Needleless Jet Injected (J-Tip) Lidocaine in Children Undergoing Regional Anesthesia Prior to Knee Arthroscopy

Not Applicable

Completed

Brief Summary: Purpose of this study is to investigate the pain outcomes and satisfaction of pain relief for pediatric patients receiving needleless jet-injected (J-Tip) lidocaine prior to regional anesthesia with femoral and/or sciatic nerve block and general anesthesia for arthroscopic knee surgery compared to femoral nerve block and/or sciatic nerve block with needle injected lidocaine prior to regional and general anesthesia.

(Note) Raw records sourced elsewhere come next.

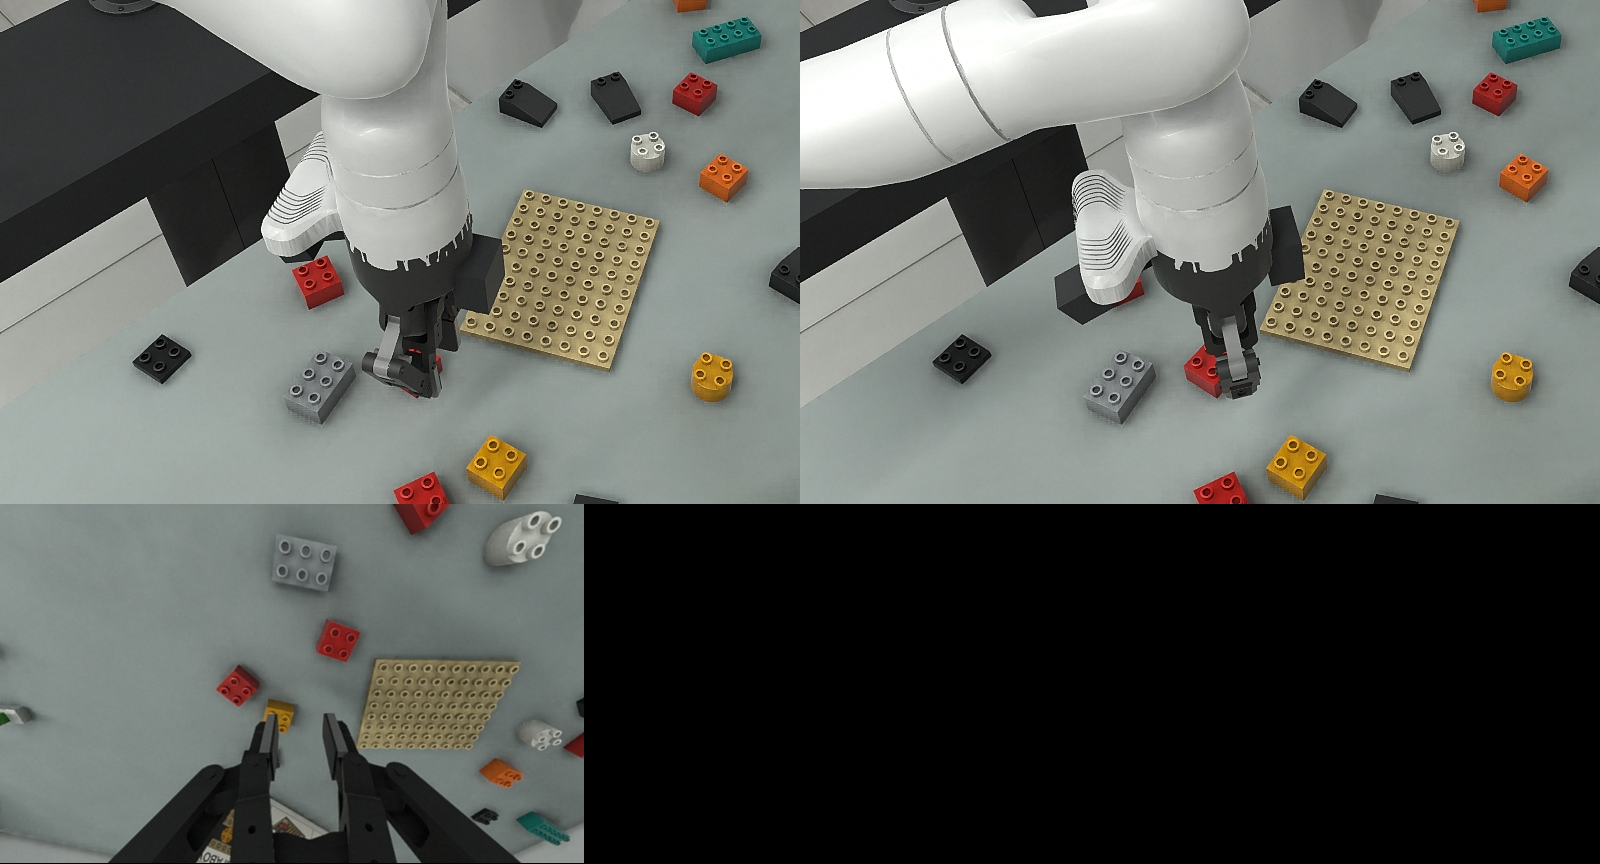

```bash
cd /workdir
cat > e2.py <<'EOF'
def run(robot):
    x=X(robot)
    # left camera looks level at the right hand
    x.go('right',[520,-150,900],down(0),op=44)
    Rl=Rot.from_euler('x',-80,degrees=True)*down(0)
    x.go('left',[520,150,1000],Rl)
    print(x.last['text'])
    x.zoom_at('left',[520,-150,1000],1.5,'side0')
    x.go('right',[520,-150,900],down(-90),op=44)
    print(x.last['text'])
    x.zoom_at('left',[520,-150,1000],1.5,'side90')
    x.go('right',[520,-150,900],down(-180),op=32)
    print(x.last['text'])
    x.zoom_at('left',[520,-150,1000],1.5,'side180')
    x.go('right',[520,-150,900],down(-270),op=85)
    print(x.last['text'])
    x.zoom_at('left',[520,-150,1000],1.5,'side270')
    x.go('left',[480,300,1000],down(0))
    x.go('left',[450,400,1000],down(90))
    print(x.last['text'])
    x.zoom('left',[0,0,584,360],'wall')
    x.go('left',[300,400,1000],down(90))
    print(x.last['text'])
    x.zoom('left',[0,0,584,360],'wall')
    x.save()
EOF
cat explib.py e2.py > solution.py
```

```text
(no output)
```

Detailed Description: The J-tip device has not been reported for use prior to regional block anesthesia prior to femoral or sciatic nerve blocks. The use of the J-tip device for lidocaine introduction prior to femoral or sciatic blocks at Arnold Palmer Medical Center has been up to the discretion of the anesthesiologist. It has been anecdotally reported at our institution to have equal or better pain relief for the regional nerve blocks as needle introduction of lidocaine.

This study seeks to evaluate the difference in pain from local anesthetic infiltration with J-tip needleless injection device compared to needle injection by use of Visual Analog Scales.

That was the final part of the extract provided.